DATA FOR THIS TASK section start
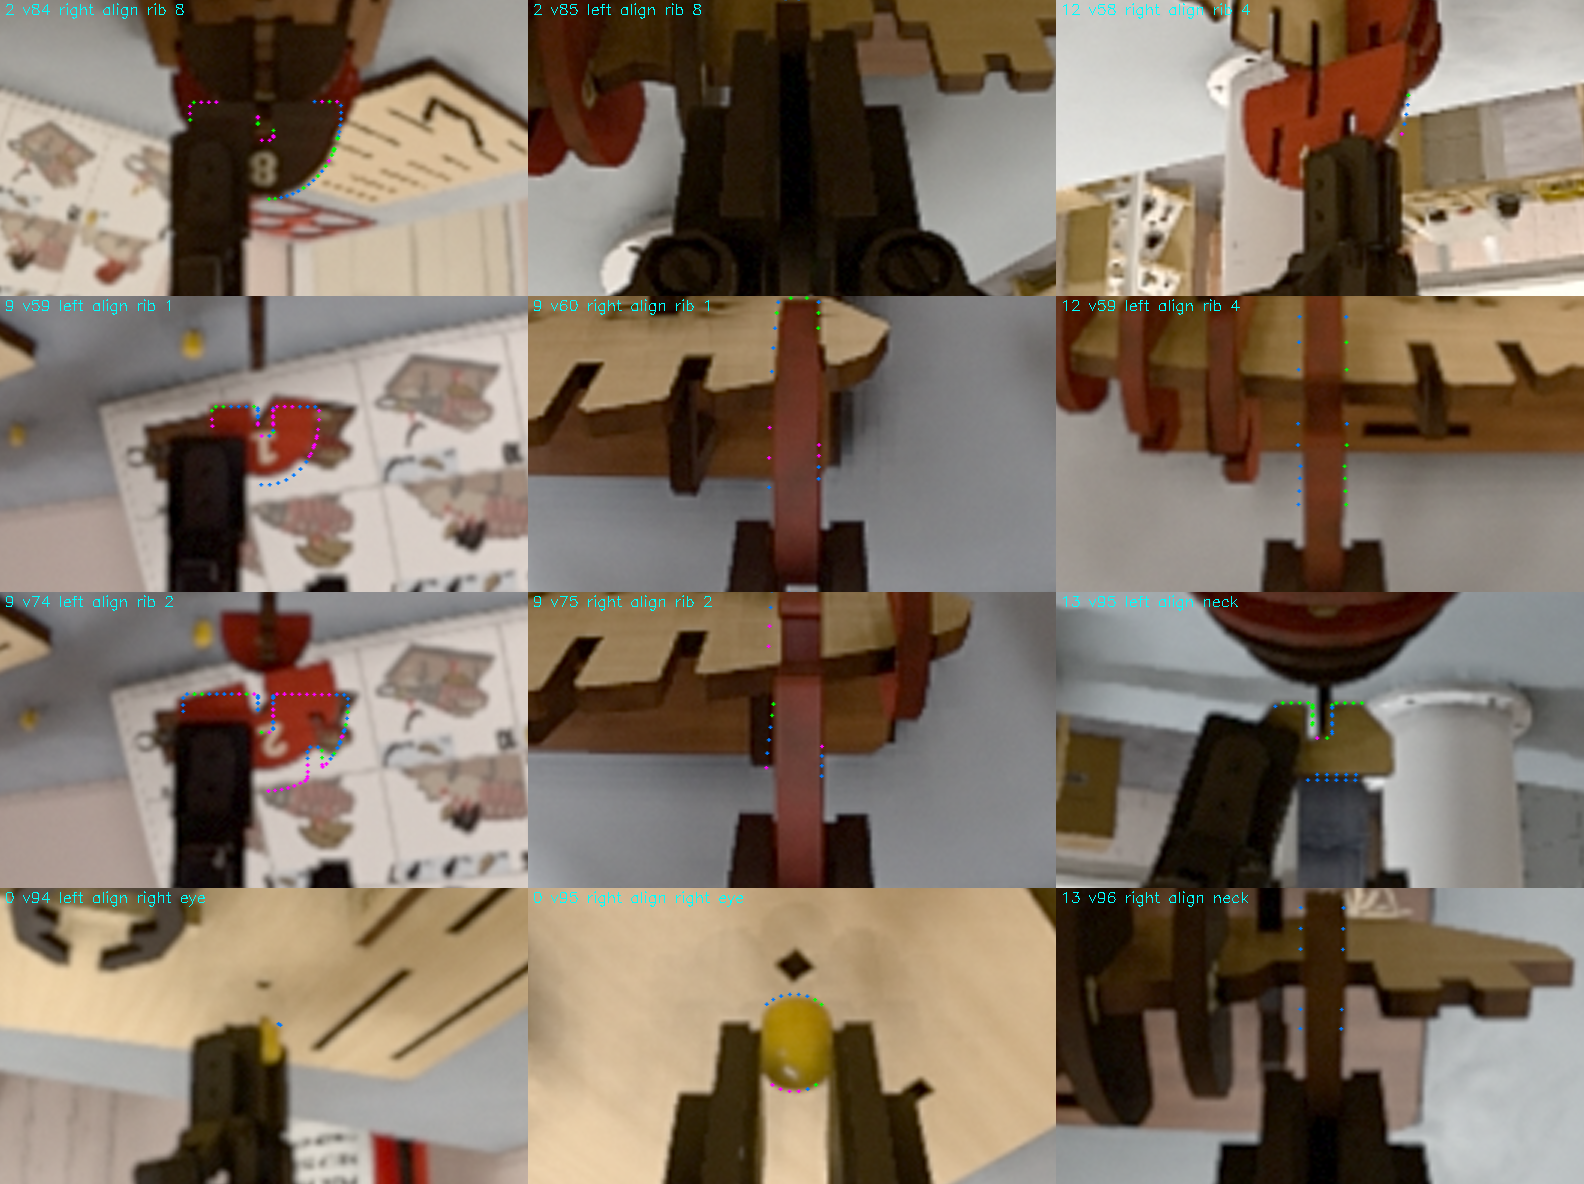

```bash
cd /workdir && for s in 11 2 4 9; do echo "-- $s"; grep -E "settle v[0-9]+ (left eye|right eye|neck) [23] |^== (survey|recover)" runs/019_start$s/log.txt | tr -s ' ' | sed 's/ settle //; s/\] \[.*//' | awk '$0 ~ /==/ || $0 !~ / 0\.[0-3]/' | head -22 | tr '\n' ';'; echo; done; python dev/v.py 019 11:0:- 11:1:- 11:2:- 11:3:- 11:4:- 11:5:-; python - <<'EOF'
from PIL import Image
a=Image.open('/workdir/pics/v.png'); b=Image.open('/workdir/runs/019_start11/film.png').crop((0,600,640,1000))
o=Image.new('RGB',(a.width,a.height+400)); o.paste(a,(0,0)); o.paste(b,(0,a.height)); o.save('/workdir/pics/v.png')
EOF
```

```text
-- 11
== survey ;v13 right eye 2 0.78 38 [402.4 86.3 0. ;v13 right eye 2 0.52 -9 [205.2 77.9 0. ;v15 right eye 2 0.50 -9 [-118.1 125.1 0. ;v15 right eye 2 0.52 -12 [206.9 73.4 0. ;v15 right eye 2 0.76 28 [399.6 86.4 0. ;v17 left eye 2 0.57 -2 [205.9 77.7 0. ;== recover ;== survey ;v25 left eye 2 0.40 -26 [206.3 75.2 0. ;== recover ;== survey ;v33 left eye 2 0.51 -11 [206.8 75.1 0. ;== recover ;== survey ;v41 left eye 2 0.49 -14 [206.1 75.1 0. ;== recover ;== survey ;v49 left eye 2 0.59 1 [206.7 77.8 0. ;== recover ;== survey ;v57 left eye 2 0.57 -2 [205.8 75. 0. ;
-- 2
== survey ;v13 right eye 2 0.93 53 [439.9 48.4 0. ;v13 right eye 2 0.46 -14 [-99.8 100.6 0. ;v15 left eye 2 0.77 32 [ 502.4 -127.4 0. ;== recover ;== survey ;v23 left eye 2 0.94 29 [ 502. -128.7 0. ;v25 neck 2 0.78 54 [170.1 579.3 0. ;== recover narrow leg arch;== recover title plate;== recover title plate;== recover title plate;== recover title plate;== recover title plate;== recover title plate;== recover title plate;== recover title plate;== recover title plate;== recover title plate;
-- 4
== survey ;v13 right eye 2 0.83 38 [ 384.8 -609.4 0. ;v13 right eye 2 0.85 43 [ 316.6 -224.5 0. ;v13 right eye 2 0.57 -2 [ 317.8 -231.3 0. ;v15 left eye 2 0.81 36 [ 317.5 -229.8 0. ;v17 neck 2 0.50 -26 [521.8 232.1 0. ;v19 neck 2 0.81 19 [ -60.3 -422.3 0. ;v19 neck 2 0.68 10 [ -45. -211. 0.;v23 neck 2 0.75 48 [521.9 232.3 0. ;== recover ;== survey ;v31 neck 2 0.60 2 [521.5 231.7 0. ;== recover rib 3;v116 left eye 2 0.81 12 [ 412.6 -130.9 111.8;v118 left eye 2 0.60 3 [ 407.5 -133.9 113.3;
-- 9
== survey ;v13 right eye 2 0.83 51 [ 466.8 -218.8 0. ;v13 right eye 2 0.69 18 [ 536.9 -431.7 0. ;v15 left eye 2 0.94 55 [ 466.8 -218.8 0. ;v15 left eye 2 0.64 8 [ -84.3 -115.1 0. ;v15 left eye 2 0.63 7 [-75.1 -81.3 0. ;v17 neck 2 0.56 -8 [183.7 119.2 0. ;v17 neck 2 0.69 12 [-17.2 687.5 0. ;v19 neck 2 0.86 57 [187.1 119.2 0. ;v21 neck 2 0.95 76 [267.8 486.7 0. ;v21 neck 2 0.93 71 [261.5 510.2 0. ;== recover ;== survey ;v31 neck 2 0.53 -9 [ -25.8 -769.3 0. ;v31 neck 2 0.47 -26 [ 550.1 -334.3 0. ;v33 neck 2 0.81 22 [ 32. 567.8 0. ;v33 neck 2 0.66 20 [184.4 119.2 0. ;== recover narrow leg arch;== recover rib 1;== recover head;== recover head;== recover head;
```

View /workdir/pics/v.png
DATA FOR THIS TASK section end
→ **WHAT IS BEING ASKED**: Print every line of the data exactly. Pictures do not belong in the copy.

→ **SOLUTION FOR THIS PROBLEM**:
```bash
cd /workdir && for s in 11 2 4 9; do echo "-- $s"; grep -E "settle v[0-9]+ (left eye|right eye|neck) [23] |^== (survey|recover)" runs/019_start$s/log.txt | tr -s ' ' | sed 's/ settle //; s/\] \[.*//' | awk '$0 ~ /==/ || $0 !~ / 0\.[0-3]/' | head -22 | tr '\n' ';'; echo; done; python dev/v.py 019 11:0:- 11:1:- 11:2:- 11:3:- 11:4:- 11:5:-; python - <<'EOF'
from PIL import Image
a=Image.open('/workdir/pics/v.png'); b=Image.open('/workdir/runs/019_start11/film.png').crop((0,600,640,1000))
o=Image.new('RGB',(a.width,a.height+400)); o.paste(a,(0,0)); o.paste(b,(0,a.height)); o.save('/workdir/pics/v.png')
EOF
```

```text
-- 11
== survey ;v13 right eye 2 0.78 38 [402.4 86.3 0. ;v13 right eye 2 0.52 -9 [205.2 77.9 0. ;v15 right eye 2 0.50 -9 [-118.1 125.1 0. ;v15 right eye 2 0.52 -12 [206.9 73.4 0. ;v15 right eye 2 0.76 28 [399.6 86.4 0. ;v17 left eye 2 0.57 -2 [205.9 77.7 0. ;== recover ;== survey ;v25 left eye 2 0.40 -26 [206.3 75.2 0. ;== recover ;== survey ;v33 left eye 2 0.51 -11 [206.8 75.1 0. ;== recover ;== survey ;v41 left eye 2 0.49 -14 [206.1 75.1 0. ;== recover ;== survey ;v49 left eye 2 0.59 1 [206.7 77.8 0. ;== recover ;== survey ;v57 left eye 2 0.57 -2 [205.8 75. 0. ;
-- 2
== survey ;v13 right eye 2 0.93 53 [439.9 48.4 0. ;v13 right eye 2 0.46 -14 [-99.8 100.6 0. ;v15 left eye 2 0.77 32 [ 502.4 -127.4 0. ;== recover ;== survey ;v23 left eye 2 0.94 29 [ 502. -128.7 0. ;v25 neck 2 0.78 54 [170.1 579.3 0. ;== recover narrow leg arch;== recover title plate;== recover title plate;== recover title plate;== recover title plate;== recover title plate;== recover title plate;== recover title plate;== recover title plate;== recover title plate;== recover title plate;
-- 4
== survey ;v13 right eye 2 0.83 38 [ 384.8 -609.4 0. ;v13 right eye 2 0.85 43 [ 316.6 -224.5 0. ;v13 right eye 2 0.57 -2 [ 317.8 -231.3 0. ;v15 left eye 2 0.81 36 [ 317.5 -229.8 0. ;v17 neck 2 0.50 -26 [521.8 232.1 0. ;v19 neck 2 0.81 19 [ -60.3 -422.3 0. ;v19 neck 2 0.68 10 [ -45. -211. 0.;v23 neck 2 0.75 48 [521.9 232.3 0. ;== recover ;== survey ;v31 neck 2 0.60 2 [521.5 231.7 0. ;== recover rib 3;v116 left eye 2 0.81 12 [ 412.6 -130.9 111.8;v118 left eye 2 0.60 3 [ 407.5 -133.9 113.3;
-- 9
== survey ;v13 right eye 2 0.83 51 [ 466.8 -218.8 0. ;v13 right eye 2 0.69 18 [ 536.9 -431.7 0. ;v15 left eye 2 0.94 55 [ 466.8 -218.8 0. ;v15 left eye 2 0.64 8 [ -84.3 -115.1 0. ;v15 left eye 2 0.63 7 [-75.1 -81.3 0. ;v17 neck 2 0.56 -8 [183.7 119.2 0. ;v17 neck 2 0.69 12 [-17.2 687.5 0. ;v19 neck 2 0.86 57 [187.1 119.2 0. ;v21 neck 2 0.95 76 [267.8 486.7 0. ;v21 neck 2 0.93 71 [261.5 510.2 0. ;== recover ;== survey ;v31 neck 2 0.53 -9 [ -25.8 -769.3 0. ;v31 neck 2 0.47 -26 [ 550.1 -334.3 0. ;v33 neck 2 0.81 22 [ 32. 567.8 0. ;v33 neck 2 0.66 20 [184.4 119.2 0. ;== recover narrow leg arch;== recover rib 1;== recover head;== recover head;== recover head;
```

View /workdir/pics/v.png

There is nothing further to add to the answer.